What this means is that long-term UK inflation expectations may well be far too sanguine, and real rates should be lower (ie less bad for house prices). If there is a recession, the BoE may cut rates, which ought to have some impact at least on the long end of the curve. One also has to factor in the crazy stuff that happened in the UK gilt market last October following the Truss/Kwarteng mini-budget fiasco in the context of the long-term supply and demand dynamics for longer-dated gilts from the UK pension industry. When talking about house prices and inflation, one also has to consider the wider issue of wage demands and the relationship between real and nominal incomes and how that affects mortgage affordability. There are clearly a number of variables at work here, and the Miles/Monro study is caveated as a long-term analysis, not a short-term one.
There is perhaps another way of looking at all of this. During the market madness of the Truss government last year, the price of UK gilts slid sharply and the pound tanked to new lows against the dollar. Events in October were clearly linked to pension-fund distress and the liquidation of derivatives positions of a magnitude great enough to force the Bank of England to intervene.
Wait a minute though. When you see an overly-indebted country with a large current-account deficit whose bond yields are rising sharply and whose currency is simultaneously falling, one is really talking about the sort of risk one normally sees in an emerging market crisis. This is particularly the case when central-bank rate hikes fails to bolster the currency. The problem overlooked in much of the analysis of the last year’s UK crisis was that there had been a crescendo of rising yields and a falling pound all year, and the Truss/Kwarteng debacle was merely the dramatic end point in which the government fell and the central bank was forced to intervene.
It may well be the case that it is the long-term outlook for the UK’s balance of trade as well as the fiscal position of the government which holds the answer to the UK housing market. The choice between unemployment from higher interest rates to defeat inflation or backing off and allowing the currency to weaken as inflation takes hold is a very emerging-market choice that the UK faces, and in many ways it amounts to a choice between electrocuted AC or DC. Very unpleasant either way.

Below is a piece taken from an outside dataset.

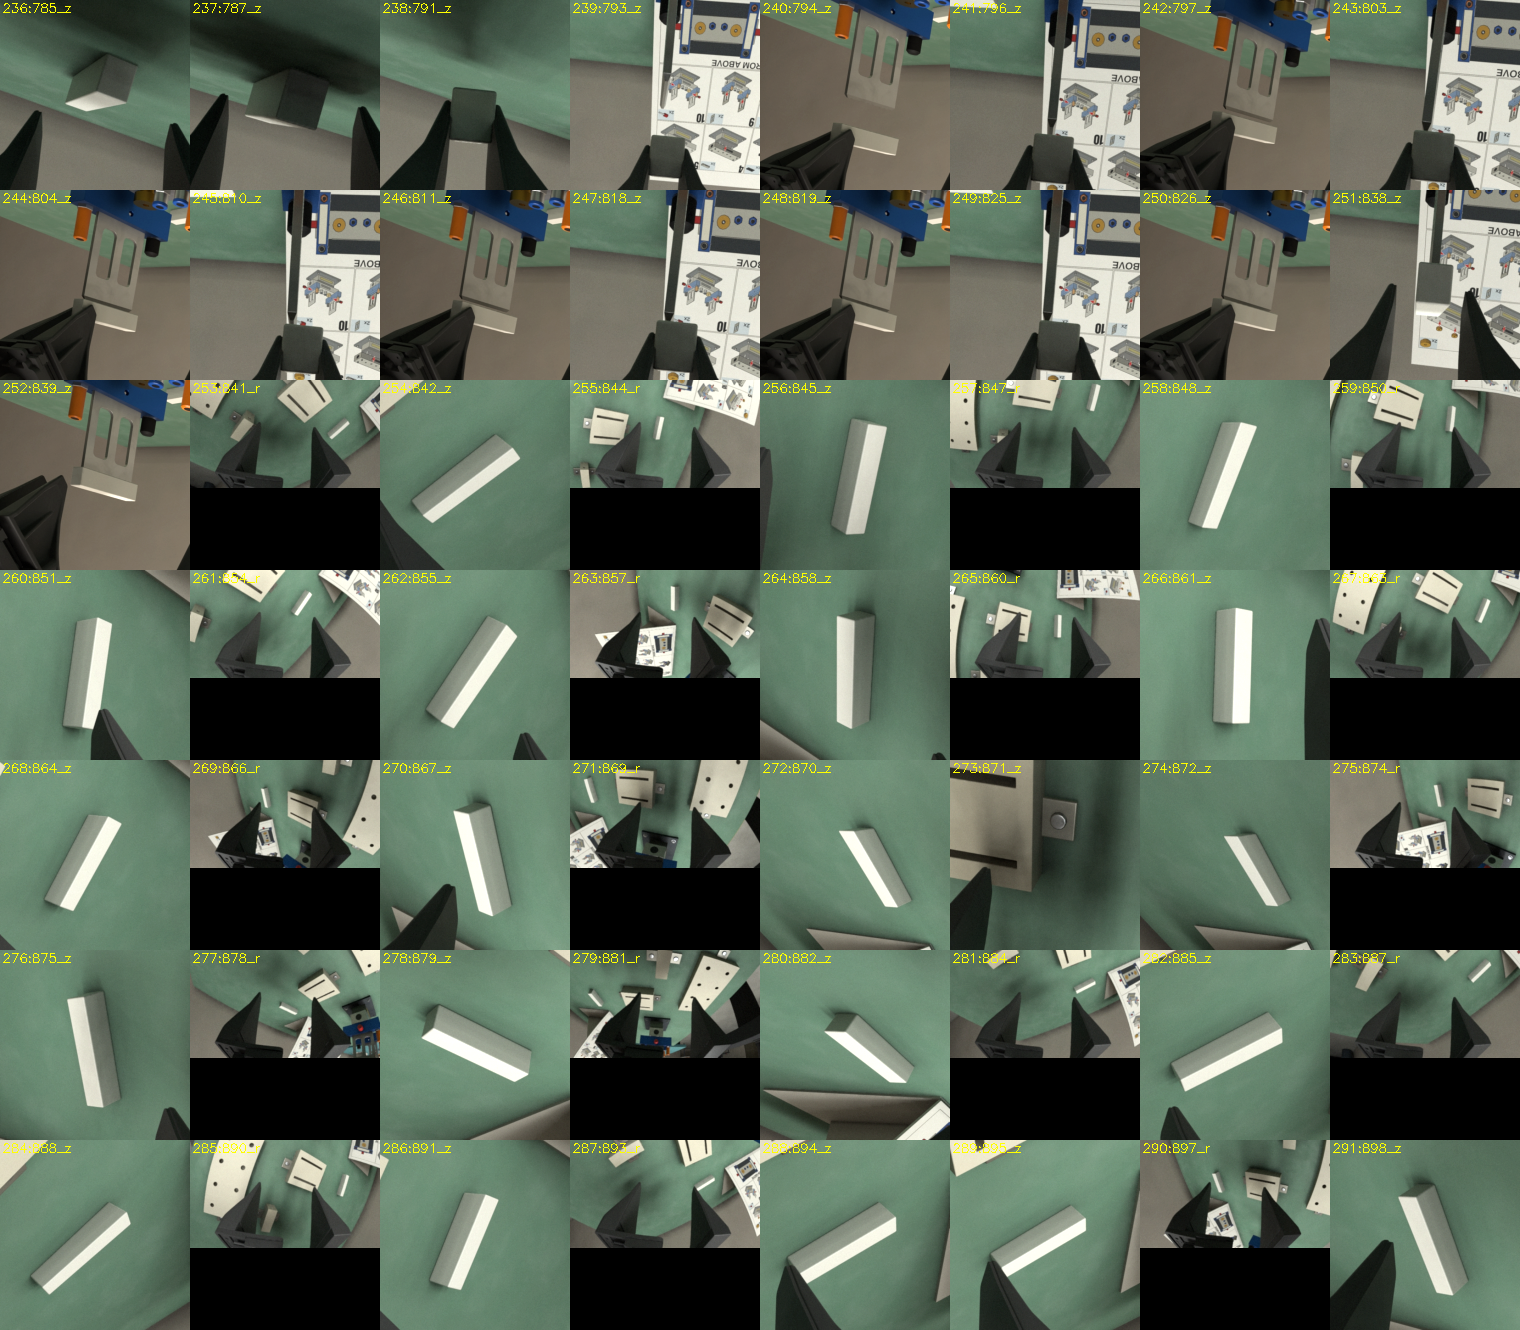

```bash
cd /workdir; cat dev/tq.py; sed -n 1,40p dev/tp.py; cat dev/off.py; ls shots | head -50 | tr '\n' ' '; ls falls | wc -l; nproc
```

High property prices in the UK could be seen as the inevitable result of a large build up of debt resulting from financial deregulation, easier lending standards, and an extended period of falling interest rates due to disinflation (the result of globalisation, technological advances, savings gluts abroad and other macro inputs). Fifty years of rising house prices might seem like a fundamental shift, but even this has been driven by transitory factors such as demography (especially the impact of the baby-boomer generation) and financial reform, not least the shift from gold-backed money to a floating global currency system after 1971.
The return of inflation means the return of interest rates and as Warren Buffett once said, interest rates are the gravity of asset prices. The political pressure to avoid a housing crash will without doubt be immense, but this time around interventions (rate cuts, quantitative easing, mortgage forbearance and so forth) happening in a period of high inflation will have quite a different impact than it did in the deflationary scenario of 2008. Governments and central banks can control the price of money or the amount of money but not both, and it is in this battle that the destiny of UK household wealth and therefore the housing market will be decided.
A.E. Holmans, Housing Policy in Britain, Office of National Statistics Data, Croon Helm, 1986.